Gilbert Jacques Alphonse Brutus, né le 2 août 1887 à Port‑Vendres (Pyrénées‑Orientales), mort le 7 mars 1944 à Perpignan (Pyrénées‑Orientales) des suites de tortures infligées par la Gestapo
Issu d’un milieu modeste, il est le fils de Léon Brutus, dessinateur aux Ponts‑et‑Chaussées, branche qu’il rejoint également par la suite .Joueur, entraîneur, arbitre et dirigeant emblématique du rugby à XV dans les Pyrénées‑Orientales au cours de l’entre‑deux‑guerres, il occupe des responsabilités sportives majeures avant la guerre.

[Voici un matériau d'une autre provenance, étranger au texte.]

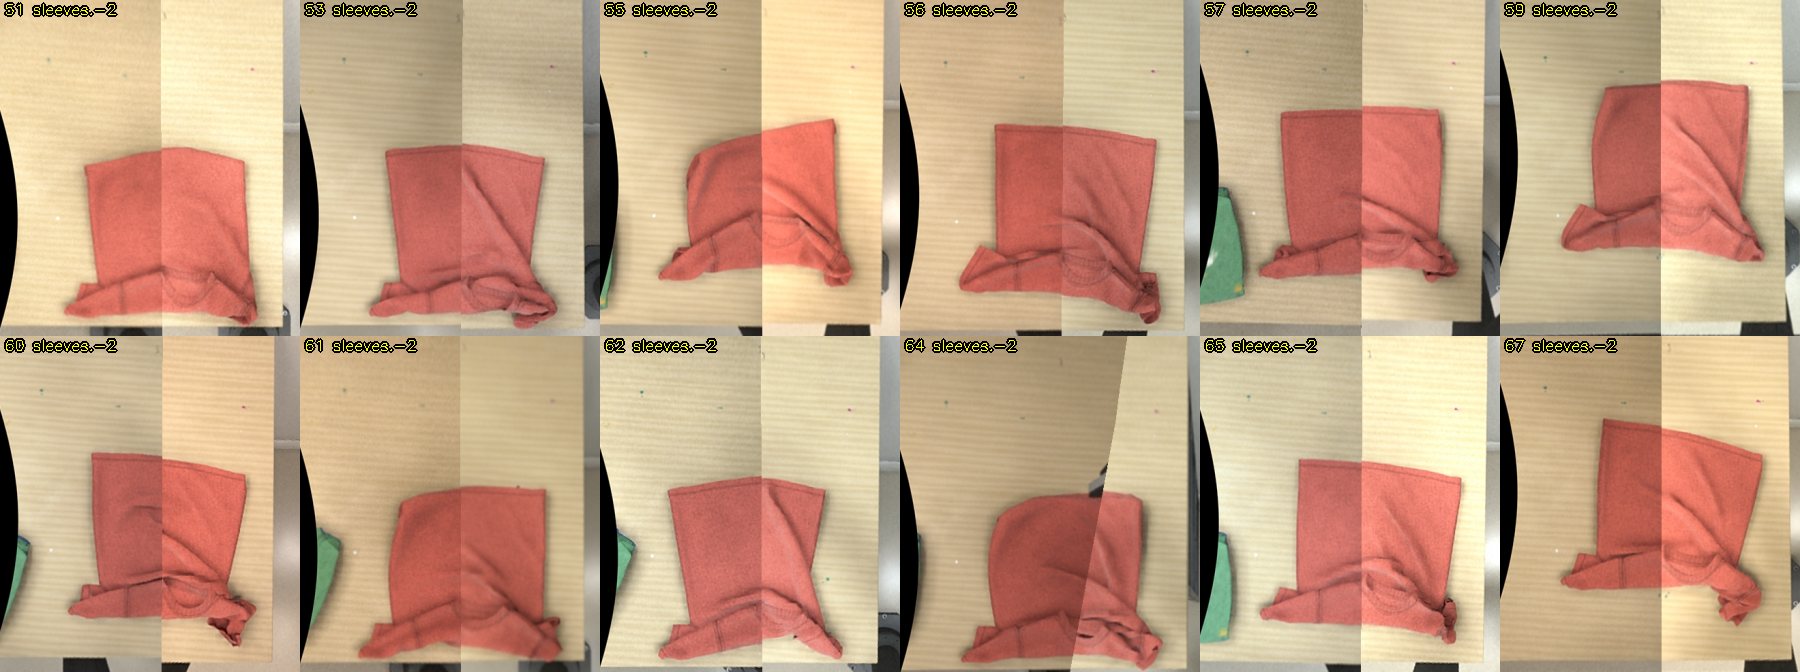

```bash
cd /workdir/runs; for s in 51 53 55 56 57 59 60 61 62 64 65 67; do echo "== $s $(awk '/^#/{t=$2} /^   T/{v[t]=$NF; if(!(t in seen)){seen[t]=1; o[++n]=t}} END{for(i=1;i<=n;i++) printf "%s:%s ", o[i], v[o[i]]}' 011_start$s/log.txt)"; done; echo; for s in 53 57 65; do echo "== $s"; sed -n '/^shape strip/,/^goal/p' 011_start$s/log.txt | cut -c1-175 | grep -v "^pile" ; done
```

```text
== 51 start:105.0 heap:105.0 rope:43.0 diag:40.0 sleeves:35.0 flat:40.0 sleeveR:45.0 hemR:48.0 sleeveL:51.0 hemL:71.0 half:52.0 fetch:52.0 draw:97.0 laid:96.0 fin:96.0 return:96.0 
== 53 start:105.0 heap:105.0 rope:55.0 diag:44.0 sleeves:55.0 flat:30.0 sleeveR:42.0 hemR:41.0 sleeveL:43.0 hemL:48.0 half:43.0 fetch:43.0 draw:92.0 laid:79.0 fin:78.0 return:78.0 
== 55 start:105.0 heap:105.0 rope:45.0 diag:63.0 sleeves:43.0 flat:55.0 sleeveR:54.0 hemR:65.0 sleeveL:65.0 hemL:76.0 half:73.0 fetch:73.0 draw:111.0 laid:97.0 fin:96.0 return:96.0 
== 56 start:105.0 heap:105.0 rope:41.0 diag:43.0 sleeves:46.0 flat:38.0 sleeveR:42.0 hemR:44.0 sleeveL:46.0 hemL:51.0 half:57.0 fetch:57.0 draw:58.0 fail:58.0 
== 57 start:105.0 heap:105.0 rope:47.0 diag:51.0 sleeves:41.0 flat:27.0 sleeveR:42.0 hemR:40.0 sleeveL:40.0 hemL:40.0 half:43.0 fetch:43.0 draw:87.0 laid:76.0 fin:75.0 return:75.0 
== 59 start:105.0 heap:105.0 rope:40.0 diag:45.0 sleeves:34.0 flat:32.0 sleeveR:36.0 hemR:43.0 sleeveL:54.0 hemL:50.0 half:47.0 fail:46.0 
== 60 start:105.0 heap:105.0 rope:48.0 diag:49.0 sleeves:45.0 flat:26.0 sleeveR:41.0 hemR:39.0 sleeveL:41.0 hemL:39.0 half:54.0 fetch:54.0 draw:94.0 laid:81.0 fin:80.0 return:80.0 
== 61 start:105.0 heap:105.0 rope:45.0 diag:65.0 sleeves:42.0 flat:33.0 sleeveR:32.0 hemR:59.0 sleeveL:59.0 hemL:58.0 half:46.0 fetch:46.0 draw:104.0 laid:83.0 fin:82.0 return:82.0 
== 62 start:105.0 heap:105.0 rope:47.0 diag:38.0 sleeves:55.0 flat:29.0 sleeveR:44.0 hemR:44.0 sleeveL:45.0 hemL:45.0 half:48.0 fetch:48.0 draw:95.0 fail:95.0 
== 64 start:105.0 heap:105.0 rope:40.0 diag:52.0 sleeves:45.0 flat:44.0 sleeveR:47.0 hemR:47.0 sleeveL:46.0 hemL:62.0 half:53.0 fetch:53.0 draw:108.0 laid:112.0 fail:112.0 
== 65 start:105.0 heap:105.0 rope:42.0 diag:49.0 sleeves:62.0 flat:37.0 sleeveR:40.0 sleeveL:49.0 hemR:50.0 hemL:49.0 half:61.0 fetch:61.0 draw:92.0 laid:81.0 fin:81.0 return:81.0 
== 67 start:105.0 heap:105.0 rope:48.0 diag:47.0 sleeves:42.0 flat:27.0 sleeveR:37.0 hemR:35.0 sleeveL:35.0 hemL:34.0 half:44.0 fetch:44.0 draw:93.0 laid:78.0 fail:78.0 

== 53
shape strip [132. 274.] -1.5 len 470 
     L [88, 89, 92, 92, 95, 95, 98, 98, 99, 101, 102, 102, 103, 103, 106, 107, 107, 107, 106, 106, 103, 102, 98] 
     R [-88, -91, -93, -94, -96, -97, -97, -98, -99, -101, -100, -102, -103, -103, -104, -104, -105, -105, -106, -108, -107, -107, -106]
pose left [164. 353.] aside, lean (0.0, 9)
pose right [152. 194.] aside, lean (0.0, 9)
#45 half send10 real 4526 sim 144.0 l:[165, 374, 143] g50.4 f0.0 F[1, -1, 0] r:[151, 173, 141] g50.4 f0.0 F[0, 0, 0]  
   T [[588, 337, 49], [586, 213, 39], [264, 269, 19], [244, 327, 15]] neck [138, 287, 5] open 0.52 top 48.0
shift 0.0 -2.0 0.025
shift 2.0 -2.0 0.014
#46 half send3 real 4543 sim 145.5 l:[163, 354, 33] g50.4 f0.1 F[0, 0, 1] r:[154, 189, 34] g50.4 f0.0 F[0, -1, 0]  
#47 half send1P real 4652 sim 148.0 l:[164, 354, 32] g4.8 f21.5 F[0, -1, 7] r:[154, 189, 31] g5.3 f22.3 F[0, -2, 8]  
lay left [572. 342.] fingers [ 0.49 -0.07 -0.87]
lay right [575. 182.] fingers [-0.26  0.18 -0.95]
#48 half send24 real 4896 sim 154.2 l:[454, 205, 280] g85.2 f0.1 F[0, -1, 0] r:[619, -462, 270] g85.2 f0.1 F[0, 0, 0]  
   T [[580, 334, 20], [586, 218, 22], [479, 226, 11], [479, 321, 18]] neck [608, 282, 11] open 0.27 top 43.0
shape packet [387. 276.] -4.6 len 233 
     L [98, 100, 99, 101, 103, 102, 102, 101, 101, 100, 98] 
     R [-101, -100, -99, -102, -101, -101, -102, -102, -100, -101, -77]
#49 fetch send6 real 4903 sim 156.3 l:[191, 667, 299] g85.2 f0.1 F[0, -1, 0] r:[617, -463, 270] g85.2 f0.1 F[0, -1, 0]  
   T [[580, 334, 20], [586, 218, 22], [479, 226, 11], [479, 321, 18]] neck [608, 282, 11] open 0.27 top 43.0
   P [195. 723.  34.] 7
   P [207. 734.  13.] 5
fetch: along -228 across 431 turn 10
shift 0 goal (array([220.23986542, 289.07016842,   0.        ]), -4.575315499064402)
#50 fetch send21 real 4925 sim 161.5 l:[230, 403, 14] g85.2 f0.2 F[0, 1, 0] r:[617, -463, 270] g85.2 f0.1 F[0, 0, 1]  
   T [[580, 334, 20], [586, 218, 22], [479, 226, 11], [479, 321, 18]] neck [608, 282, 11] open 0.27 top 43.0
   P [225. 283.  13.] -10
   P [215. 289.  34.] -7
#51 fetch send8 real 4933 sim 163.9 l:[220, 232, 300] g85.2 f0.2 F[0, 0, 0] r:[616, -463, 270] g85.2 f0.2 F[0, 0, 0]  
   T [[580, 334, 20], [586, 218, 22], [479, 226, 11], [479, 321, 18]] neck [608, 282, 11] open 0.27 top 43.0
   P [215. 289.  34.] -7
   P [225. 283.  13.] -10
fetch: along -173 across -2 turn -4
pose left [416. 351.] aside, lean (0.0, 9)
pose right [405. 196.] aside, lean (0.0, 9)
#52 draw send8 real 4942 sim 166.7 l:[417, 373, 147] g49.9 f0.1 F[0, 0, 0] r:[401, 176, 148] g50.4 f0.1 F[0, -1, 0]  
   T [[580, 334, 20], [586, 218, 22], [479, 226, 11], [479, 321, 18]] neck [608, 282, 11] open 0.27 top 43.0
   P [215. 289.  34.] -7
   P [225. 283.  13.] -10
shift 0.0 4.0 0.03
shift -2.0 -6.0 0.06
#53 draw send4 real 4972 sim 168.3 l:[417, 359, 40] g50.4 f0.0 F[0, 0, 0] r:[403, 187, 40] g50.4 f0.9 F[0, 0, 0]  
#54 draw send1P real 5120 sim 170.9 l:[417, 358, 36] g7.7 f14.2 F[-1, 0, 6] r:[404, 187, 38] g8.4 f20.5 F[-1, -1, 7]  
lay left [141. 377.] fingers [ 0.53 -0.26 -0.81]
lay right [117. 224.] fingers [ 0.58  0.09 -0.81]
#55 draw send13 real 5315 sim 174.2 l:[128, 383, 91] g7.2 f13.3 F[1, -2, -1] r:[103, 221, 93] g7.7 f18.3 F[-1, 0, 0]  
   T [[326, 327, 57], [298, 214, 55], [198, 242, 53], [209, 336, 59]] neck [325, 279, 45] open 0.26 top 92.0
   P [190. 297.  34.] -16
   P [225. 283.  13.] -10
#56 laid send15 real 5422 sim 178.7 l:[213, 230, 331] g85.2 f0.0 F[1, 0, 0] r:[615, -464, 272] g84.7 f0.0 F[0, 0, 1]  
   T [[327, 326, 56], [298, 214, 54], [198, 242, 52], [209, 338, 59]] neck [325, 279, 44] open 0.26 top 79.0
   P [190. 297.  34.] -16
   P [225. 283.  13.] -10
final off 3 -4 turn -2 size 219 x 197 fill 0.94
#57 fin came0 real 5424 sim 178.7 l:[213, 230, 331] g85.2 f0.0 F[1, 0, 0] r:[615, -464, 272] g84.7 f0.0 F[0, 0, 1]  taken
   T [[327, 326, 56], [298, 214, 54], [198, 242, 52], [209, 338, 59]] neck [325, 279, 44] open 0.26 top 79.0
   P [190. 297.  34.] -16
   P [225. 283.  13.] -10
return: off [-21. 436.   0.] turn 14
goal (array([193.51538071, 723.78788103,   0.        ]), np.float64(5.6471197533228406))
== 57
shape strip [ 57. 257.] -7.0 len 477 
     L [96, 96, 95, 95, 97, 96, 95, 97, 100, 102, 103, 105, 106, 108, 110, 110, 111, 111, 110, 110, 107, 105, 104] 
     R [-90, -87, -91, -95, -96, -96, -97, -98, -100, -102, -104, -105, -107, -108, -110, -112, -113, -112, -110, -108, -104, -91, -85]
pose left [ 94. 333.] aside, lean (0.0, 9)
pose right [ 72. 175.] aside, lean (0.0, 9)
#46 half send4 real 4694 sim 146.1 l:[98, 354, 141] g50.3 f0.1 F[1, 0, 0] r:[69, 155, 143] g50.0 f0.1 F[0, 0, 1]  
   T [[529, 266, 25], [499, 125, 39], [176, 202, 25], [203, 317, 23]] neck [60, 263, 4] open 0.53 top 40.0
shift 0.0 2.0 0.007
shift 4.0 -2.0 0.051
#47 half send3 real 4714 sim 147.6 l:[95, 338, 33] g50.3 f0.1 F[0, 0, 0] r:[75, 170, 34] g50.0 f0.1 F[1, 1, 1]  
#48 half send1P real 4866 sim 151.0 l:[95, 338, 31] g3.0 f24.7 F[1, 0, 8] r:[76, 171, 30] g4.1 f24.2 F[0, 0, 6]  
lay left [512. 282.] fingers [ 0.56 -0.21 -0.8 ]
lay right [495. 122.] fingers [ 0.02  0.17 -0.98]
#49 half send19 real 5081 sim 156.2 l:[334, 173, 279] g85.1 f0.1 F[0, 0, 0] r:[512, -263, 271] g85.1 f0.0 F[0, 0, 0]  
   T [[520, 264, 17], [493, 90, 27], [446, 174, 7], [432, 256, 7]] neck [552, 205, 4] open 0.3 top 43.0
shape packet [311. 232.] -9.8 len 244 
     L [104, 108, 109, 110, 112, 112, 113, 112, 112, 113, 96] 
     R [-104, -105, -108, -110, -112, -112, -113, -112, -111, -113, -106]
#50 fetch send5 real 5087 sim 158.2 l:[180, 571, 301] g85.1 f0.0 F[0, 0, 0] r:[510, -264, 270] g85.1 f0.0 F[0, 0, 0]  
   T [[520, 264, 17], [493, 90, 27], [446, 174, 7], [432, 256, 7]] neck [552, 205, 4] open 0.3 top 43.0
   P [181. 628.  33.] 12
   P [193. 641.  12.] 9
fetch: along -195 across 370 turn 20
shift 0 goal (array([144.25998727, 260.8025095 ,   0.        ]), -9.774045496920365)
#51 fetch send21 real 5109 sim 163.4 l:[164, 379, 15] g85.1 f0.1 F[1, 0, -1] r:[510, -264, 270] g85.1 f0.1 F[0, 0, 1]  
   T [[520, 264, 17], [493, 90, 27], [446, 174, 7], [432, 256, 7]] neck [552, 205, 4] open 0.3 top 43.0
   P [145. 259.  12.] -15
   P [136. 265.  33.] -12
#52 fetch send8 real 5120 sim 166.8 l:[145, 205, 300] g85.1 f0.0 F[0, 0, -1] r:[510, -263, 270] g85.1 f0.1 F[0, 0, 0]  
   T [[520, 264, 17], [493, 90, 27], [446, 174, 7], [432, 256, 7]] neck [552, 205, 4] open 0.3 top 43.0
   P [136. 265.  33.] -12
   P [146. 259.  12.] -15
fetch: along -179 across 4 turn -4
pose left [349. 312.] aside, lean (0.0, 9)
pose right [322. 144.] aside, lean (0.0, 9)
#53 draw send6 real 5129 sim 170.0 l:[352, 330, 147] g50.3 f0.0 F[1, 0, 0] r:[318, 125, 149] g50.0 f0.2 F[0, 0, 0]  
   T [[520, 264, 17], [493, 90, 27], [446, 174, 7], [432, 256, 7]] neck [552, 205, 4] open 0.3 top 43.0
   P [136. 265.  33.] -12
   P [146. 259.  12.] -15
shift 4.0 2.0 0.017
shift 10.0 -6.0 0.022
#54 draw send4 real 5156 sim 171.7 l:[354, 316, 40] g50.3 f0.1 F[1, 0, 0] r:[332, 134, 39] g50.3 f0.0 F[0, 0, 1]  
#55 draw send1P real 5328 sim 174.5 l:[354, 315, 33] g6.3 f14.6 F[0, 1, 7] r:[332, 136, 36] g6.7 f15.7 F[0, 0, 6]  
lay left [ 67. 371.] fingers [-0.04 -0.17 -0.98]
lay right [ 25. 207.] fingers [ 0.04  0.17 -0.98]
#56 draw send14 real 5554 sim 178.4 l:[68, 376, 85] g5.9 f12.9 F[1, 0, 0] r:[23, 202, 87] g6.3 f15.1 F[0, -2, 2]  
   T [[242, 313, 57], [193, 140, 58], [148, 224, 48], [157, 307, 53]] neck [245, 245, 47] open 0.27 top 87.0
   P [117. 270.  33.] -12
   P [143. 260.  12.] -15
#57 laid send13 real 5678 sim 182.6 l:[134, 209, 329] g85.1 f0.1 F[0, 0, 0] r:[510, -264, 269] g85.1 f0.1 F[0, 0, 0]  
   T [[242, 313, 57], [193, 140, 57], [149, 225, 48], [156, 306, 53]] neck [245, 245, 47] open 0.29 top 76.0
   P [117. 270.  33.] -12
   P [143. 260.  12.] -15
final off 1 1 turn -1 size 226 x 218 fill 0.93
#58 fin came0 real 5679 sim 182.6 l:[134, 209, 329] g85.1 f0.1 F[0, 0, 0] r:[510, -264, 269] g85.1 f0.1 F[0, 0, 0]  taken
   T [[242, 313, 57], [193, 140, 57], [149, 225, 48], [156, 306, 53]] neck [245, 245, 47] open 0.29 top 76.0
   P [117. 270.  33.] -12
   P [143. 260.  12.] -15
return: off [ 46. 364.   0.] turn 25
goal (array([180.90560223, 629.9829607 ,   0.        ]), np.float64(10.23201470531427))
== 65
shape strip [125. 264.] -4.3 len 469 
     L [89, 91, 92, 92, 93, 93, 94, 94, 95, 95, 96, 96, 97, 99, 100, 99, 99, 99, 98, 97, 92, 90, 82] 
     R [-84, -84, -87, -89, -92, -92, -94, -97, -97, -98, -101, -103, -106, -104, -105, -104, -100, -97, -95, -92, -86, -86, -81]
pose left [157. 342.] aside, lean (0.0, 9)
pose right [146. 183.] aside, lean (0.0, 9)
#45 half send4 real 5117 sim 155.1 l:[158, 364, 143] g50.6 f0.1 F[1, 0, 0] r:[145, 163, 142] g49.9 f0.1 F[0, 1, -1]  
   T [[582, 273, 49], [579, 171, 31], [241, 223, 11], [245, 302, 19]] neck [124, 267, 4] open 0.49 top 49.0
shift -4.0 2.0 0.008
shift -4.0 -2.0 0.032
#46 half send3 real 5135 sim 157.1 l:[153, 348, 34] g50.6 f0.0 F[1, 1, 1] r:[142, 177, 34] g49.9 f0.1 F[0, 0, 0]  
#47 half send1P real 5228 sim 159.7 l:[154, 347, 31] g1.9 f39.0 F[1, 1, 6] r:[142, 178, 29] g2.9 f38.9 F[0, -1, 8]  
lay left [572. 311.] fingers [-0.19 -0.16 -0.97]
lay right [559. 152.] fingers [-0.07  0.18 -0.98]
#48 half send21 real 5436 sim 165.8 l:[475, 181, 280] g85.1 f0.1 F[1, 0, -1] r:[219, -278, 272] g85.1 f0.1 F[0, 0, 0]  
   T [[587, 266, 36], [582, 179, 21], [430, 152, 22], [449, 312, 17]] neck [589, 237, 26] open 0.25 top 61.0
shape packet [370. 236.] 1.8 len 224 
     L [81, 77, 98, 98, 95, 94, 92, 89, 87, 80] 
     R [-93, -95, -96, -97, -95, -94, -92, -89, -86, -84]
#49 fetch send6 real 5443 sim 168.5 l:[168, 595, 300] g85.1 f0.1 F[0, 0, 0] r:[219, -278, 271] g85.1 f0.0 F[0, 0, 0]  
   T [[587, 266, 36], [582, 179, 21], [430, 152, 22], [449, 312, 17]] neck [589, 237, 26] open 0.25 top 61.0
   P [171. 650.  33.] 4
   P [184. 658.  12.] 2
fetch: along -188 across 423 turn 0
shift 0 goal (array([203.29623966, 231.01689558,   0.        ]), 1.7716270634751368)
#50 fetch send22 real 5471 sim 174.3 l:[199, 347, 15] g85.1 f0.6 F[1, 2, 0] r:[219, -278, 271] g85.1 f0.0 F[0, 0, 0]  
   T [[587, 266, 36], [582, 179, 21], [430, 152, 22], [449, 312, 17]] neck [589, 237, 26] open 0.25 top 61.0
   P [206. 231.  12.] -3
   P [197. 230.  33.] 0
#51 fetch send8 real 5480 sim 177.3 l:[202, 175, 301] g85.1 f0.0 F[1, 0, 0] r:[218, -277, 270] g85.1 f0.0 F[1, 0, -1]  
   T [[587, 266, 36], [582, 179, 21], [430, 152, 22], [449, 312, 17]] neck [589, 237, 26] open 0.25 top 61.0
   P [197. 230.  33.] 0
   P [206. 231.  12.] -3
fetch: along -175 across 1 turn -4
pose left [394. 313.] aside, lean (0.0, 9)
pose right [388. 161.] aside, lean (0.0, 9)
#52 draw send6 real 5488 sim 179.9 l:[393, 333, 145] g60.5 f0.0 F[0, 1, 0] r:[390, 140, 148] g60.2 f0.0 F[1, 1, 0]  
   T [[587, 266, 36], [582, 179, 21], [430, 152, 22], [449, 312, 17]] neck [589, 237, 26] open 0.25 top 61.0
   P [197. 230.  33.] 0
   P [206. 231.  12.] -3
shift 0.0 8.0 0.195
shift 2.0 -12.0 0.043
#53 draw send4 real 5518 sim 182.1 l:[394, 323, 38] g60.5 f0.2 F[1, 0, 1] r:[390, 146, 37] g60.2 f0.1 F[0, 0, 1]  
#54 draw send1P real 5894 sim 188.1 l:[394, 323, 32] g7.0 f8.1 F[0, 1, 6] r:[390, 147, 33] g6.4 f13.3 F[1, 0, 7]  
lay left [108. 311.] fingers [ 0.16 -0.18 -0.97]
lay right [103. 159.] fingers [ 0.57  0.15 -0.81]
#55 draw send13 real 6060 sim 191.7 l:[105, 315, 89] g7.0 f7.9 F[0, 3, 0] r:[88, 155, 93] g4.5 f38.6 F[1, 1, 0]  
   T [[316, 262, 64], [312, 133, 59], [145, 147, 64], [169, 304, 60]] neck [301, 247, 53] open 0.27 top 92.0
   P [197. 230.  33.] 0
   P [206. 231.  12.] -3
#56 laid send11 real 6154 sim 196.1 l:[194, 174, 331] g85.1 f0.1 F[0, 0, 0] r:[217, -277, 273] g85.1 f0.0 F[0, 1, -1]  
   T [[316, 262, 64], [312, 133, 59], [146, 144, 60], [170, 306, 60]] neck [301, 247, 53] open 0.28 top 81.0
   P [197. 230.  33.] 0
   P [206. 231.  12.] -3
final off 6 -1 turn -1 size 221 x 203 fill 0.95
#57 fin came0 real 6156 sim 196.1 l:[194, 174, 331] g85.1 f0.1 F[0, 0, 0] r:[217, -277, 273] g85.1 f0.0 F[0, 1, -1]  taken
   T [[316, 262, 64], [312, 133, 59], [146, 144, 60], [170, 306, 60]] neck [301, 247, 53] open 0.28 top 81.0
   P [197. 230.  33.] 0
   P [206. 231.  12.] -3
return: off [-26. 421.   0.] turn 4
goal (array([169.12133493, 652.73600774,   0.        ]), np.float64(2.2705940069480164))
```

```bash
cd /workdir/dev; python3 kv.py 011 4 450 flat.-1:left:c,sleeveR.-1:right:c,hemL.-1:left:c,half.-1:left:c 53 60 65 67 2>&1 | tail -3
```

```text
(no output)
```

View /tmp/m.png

Il incarne aussi une figure politique locale, élu conseiller municipal à Perpignan à plusieurs reprises, militant radical-socialiste, et membre de la franc-maçonnerie.
Dès septembre 1940, Gilbert Brutus s’engage dans la Résistance.
Il fait partie de l’Armée secrète lancée par le général Delestraint et joue un rôle actif dans les filières d’émigration vers l’Espagne, ainsi que dans le renseignement dans les Pyrénées‑Orientales.
Il organise et dirige l’aide aux réfugiés clandestins, notamment les passages clandestins vers l’Espagne, ainsi que des activités de renseignement dans le département.
Arrestation / évasion / déportation
Arrêté plusieurs fois — une première fois en début 1942 à Montpellier, puis en 1943 à Perpignan (dénoncé, puis relâché) — il est finalement arrêté une troisième fois, torturé dans une geôle de la citadelle de Perpignan et meurt des suites de ces tortures le 7 mars 1944.
Camarades de combat
Il collabore avec d’autre membres de l’Armée secrète (groupe Delestraint), mais les noms spécifiques ne sont pas mentionnés dans les sources consultées.
Décorations
Médaille de la Résistance avec rosette à titre posthume par décret du 31 Mars 1947
Aucune autre décoration n’est mentionnée dans les bases officielles consultées.
Toutefois, Wikidata indique une mention « Mort pour la France » et un titre d’« Officier de la Légion d’honneur »
Cette attribution doit être considérée comme crédible, mais non confirmée dans les bases officielles consultées, donc affichée soulignée et en précisant la source.
Lieux de mémoire
Le stade Gilbert‑Brutus à Perpignan, inauguré en 1962, porte son nom en hommage à son engagement et à son sacrifice.
Un hommage syndical a également lieu à la Délégation départementale des Territoires et de la Mer à Perpignan lors de la Journée nationale de la Résistance.
Références bibliographiques
Aucun ouvrage spécialisé mentionné dans les sources consultées.
Références internet
- Wikipédia – « Gilbert Brutus », biographie détaillée couvrant son engagement sportif, politique et résistance, sa carrière, son arrestation et sa mort.
- Maitron Résistance – fiche BRUTUS Gilbert, Jacques, Alphonse, confirme les dates de naissance et décès, circontances de mort dans une geôle sous la torture Fusillés 40-44.
- Article « La guerre Brutus-Laborde », mentionne que Gilbert Brutus entre dès 1940 en Résistance et meurt en mars 1944 dans une geôle tenue par la Gestapo surlatouche.fr.
- Site de la CGT / hommage, rappelant mémorial annuel à Perpignan en son honneur PCF.fr.